Eczema is a chronic inflammatory skin condition. It is known as the “itch that rashes.” It can go by different names, depending on what is triggering the skin to become inflamed. Atopic Dermatitis is caused by an allergy to either a food or airborne allergen. Contact Dermatitis is secondary to a chemical causing inflammation. Irritant Dermatitis is often from abrasion of the skin, such as excessive handwashing or exposure to chemicals. Control of eczema includes a combination of allergen avoidance along with medications (typically topical). The goal is to identify the trigger and eliminate the need for medications. Moisturizing the skin on a regular basis is very important for people with eczema. Topical steroids, calcineurin inhibitors and skin barrier emulsion creams may be necessary to treat areas of inflamed skin. In people with more severe eczema, other treatment options include oral immunosuppressant medications and allergen immunotherapy.
Atopic dermatitis typically starts in childhood, but can first occur in adulthood as well. It often leads to severe itching. Atopic dermatitis can be triggered by various allergens including foods and environmental allergens (i.e dust mites). Allergy testing will help identify the triggers. The mainstays of treatment for Atopic Dermatitis are identifying the trigger, strict avoidance, and topical therapies. In moderate to severe cases of atopic dermatitis in adults not controlled with avoidance measures or topical therapies, dupilumab (Dupixent) is an injectable medication given every 2 weeks that targets a specific inflammatory mediator in atopic dermatitis.
Contact dermatitis is a type of hypersensitivity reaction to a substance that comes in contact with the skin. Common examples of contact allergens include nickel, fragrances and latex. Poison ivy (Rhus Dermatitis) is an example of a type of Contact Dermatitis. The rash of contact dermatitis is very itchy and appears either as red bumps or blisters. Contact dermatitis can be diagnosed via patch testing. This helps identify a specific chemical that is causing the inflammatory response on the skin.

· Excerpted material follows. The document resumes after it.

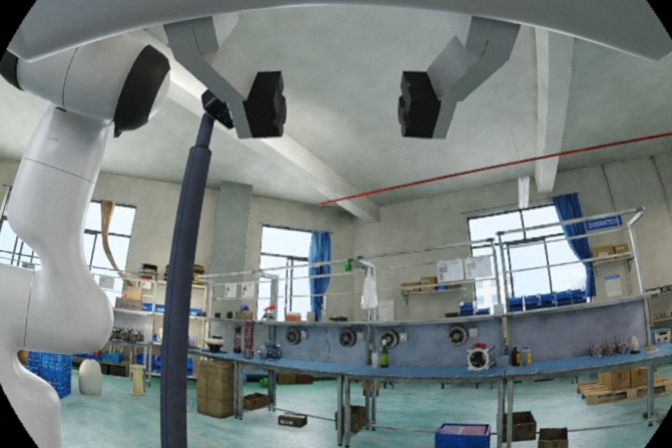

Urticaria, or hives is a skin rash characterized by raised, red, blanching lesions. Each hive typically lasts less than 24 hours, but a person may have hives for hours, weeks, months, or even years. Hives lasting less than 6 weeks is called Acute Urticaria. Typical triggers for Acute Urticaria include food allergies, medication allergies, or a viral infection. If you experience hives, we will take a comprehensive medical history in order to identify the underlying cause. If appropriate, allergy testing may be performed. Daily hives lasting more than 6 weeks is called Chronic Urticaria. When a patient meets the diagnostic criteria for Chronic Urticaria, allergies become a much less likely cause of the hives. We need to consider the hives as a presentation of an underlying medical condition. Therefore, we will order laboratory testing to assess for any possible causes of the hives such as an autoimmune or infectious condition. Treatment of hives includes eliminating or treating any underlying cause. If an underlying reason for the hives is not identified (Chronic Idiopathic Urticaria), symptomatic treatment is appropriate. Medications used to treat Acute and Chronic Urticaria include antihistamines, H2-Blockers, leukotriene antagonists, and anti-IgE therapy (omalizumab).
Angioedema is defined as swelling without itchiness or significant redness. It can be caused by medications. ACE Inhibitors are a group of medications commonly associated with angioedema. Aspirin and NSAIDs can also lead to swelling. Angioedema can occur as part of an underlying diagnosis such as Hereditary Angioedema (HAE) or Acquired Angioedema. These conditions occur secondary to a deficiency or defect in an enzyme called C1Esterase Inhibitor. Treatment of Angioedema depends on the underlying cause.